Contamination clean-upNew methods might drastically reduce the costs of investigating polluted sites
In Europe there are over 20,000 complex and large contaminated areas. These so-called megasites threaten scarce land and water resources, create environmental and health risks, and result in economic and social costs; new methods may allow polluted sites to be investigated and monitored long term at significantly reduced costs
New methods may allow polluted sites to be investigated and monitored long term at significantly reduced costs. Authorities and those who have to remediate polluted sites in Europe may therefore be able to save on costs and use the savings to treat other areas. This is the conclusion of the EU research project ModelPROBE ((Model driven Soil Probing, Site Assessment and Evaluation), which was coordinated by the Helmholtz Center for Environmental Research (UFZ) and the results of which were presented on 21 September 2012 at the international REMTECH Expo exhibition in Ferrara, Italy. The results, with which the scientists aimed to lower the workload of authorities and consultants, include a handbook detailing the methods for characterizing contaminated sites and a freely-accessible e-learning course.
A UFZ release reports that in Europe there are over 20,000 complex and large contaminated areas.
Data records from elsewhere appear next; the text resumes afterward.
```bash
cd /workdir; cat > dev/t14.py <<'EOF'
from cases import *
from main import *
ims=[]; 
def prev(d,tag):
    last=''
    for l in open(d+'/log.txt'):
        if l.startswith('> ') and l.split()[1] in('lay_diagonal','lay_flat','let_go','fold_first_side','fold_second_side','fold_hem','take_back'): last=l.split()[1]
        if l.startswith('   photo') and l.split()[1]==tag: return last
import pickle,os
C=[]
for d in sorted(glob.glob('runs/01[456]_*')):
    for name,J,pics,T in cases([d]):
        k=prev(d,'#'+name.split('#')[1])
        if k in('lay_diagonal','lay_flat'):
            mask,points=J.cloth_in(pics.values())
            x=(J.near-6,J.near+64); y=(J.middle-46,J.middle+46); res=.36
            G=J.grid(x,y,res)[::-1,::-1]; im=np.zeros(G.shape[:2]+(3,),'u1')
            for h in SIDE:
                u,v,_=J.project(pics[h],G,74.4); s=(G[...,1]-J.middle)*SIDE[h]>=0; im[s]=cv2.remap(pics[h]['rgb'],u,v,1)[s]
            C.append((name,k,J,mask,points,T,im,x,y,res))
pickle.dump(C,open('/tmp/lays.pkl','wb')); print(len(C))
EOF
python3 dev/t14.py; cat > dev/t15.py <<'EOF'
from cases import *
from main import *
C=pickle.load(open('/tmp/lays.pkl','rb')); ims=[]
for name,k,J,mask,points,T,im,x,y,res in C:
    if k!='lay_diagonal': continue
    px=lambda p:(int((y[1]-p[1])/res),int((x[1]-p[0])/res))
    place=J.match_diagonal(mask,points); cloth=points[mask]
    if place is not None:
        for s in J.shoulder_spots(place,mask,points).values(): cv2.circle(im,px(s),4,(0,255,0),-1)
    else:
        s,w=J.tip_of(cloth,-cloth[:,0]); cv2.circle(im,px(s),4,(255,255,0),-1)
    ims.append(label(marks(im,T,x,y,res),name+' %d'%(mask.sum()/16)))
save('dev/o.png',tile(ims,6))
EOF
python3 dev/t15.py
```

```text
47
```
These so-called megasites threaten scarce land and water resources, create environmental and health risks, and result in economic and social costs. Their efficient and sustainable revitalization requires innovative site assessment and decontamination technologies and integrated evaluation approaches in order to optimize the options for their re-use. A total of fifteen partners from eight countries have therefore developed, within the scope of the EU ModelPROBE project, new methods for the assessment of polluted sites and the associated monitoring of rehabilitation measures. These methods, which are non- to low-invasive in terms of sampling and treatment of the subsoil, were tested, reviewed, and compared with traditional methods at UFZ reference sites such as in Zeitz. The EU has funded this interdisciplinary monitoring to the tune of €3 million.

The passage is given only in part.